You can see three tubes in the following video, each of which contains 10 flies – all alive. On the left (“controls”) , all flies comfortably climb upwards after being tapped down. These are unaffected flies. The ten flies in the middle (“COX def.”) , however, are too weak to climb, due to the lack a key protein in their nerve cells. The flies on the right (“COX def. + AOX”) also have the same deficiency, but they also have an additional protein called alternative oxidase (AOX) in the same cells, and now they can climb again (This experiment was previously published in the Scientific Reports journal).

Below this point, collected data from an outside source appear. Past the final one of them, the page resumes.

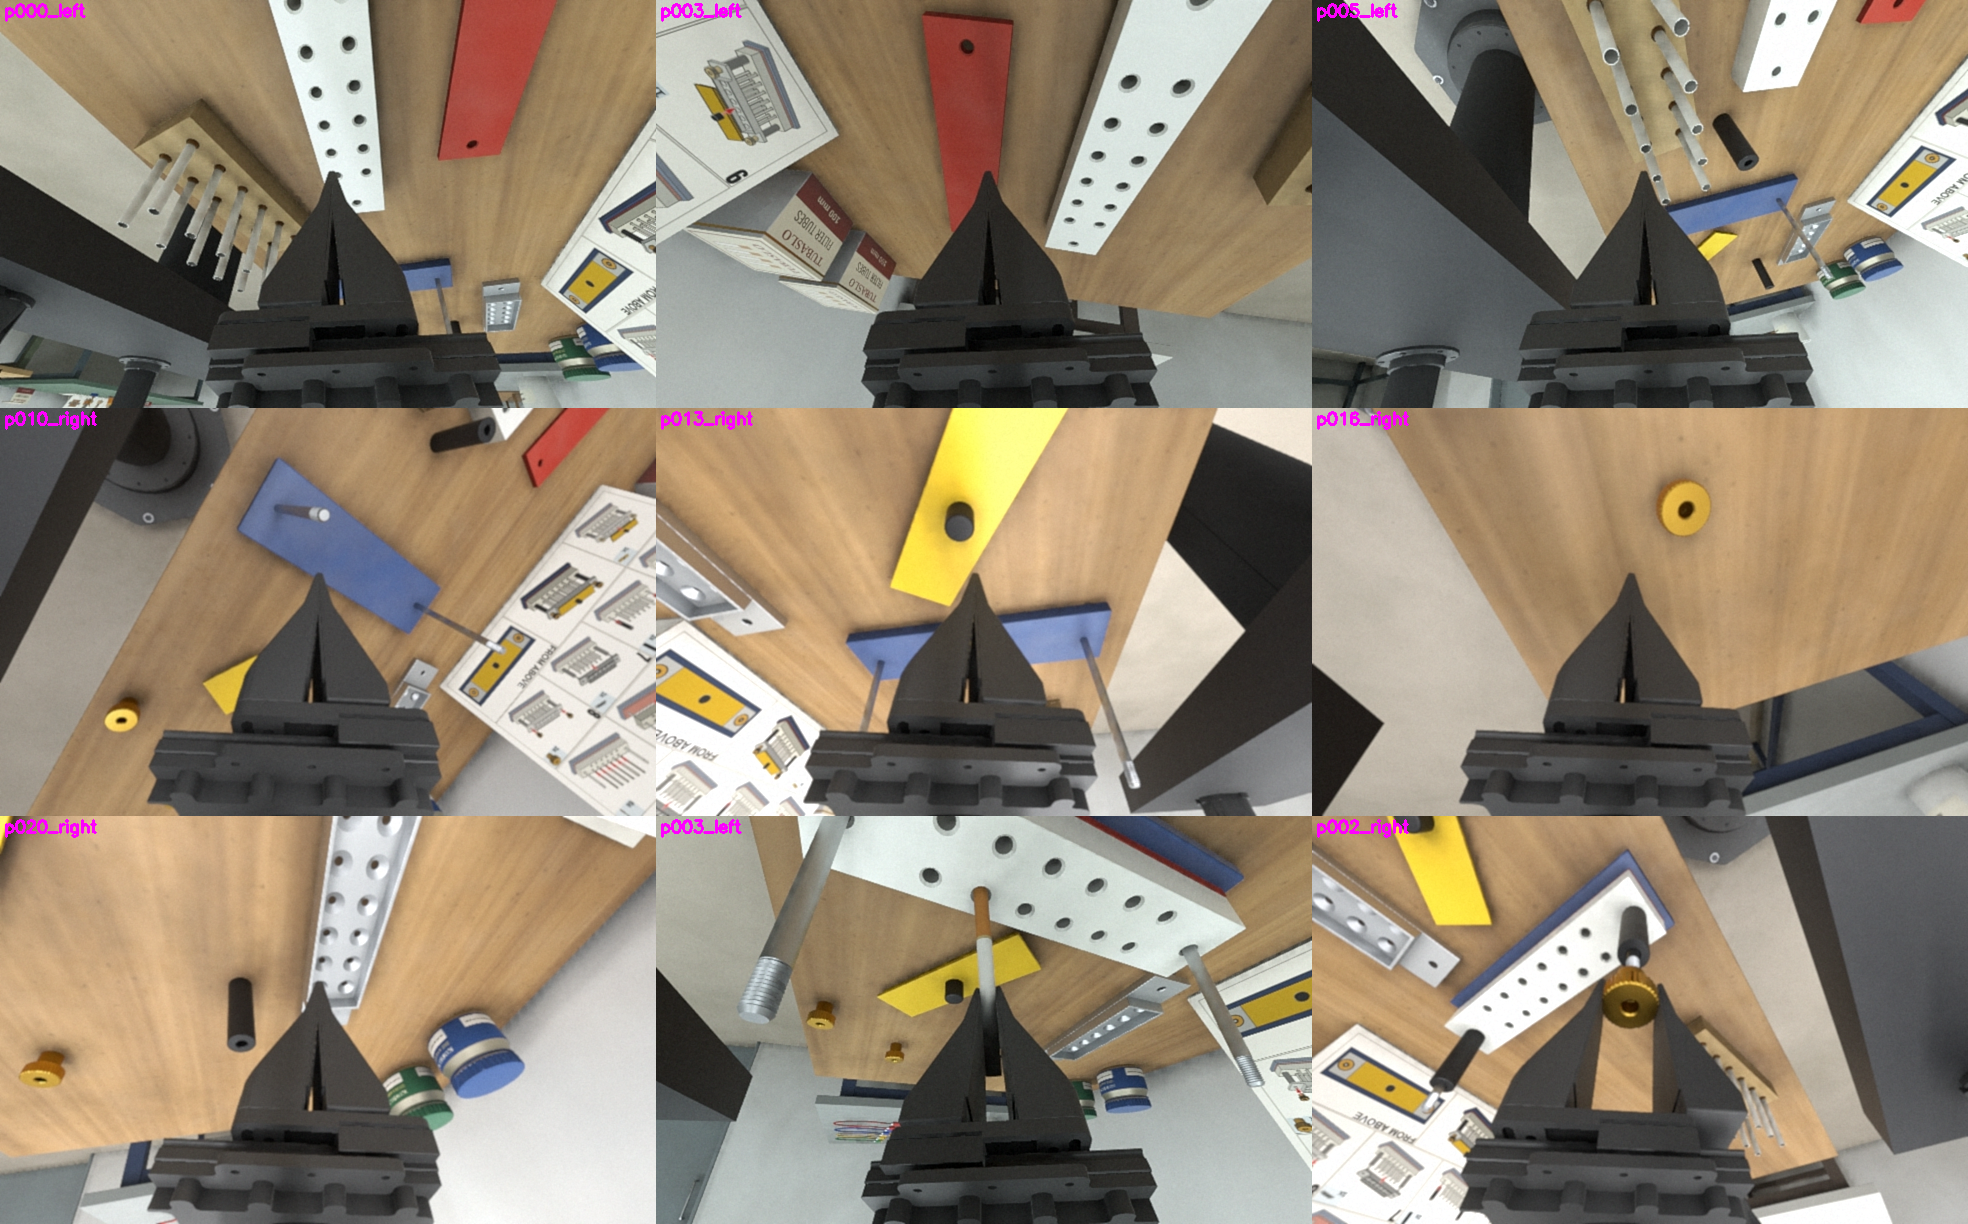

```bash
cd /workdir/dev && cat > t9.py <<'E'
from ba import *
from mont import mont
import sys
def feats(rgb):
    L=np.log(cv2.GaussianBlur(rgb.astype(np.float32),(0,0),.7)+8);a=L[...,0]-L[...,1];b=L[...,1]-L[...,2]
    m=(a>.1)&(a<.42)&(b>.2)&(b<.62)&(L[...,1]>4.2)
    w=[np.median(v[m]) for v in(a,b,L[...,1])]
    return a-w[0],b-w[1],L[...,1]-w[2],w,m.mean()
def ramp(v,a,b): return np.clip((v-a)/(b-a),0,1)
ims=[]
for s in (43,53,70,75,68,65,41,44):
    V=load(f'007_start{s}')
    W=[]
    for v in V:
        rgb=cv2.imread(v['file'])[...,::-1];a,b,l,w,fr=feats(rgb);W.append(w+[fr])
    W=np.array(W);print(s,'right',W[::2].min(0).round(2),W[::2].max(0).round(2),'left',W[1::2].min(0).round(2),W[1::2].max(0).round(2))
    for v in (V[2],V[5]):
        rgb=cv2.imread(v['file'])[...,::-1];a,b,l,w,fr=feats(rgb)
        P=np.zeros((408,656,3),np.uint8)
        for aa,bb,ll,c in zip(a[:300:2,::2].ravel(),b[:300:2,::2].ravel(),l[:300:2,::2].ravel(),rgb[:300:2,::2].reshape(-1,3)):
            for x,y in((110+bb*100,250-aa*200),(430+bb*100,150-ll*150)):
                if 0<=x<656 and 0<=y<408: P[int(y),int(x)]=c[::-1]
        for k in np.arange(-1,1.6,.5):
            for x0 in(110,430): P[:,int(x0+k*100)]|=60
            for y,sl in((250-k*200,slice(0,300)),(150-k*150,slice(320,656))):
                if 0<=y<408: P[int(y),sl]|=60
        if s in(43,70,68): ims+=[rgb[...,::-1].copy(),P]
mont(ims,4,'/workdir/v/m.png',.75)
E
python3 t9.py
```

Here is a quantification of the repeat experiment, also showing a dose-dependent effect. The y-axis, “Climbing index”, shows how well flies can climb. The controls can climb very comfortably, and AOX expression alone does not affect this. However flies with pan-neuronal cytochrome c oxidase (COX) deficiency are unable to climb without AOX. High levels of AOX expression in nerve cells dramatically rescues this phenotype. Lower levels of AOX in the same cells gives a milder (but statistically significant) rescue. Finally, inactive AOX (inactived by mutations in its active center) does not help at all.
Using neuronal COX deficiency in Drosophila melanogaster as a disease model, I am studying how COX deficiency in neurons leads to locomotion problems. My focus is the type of neurons affected, and the pathological mechanisms by which they are affected. I also explore how AOX alleviates these phenotypes and processes.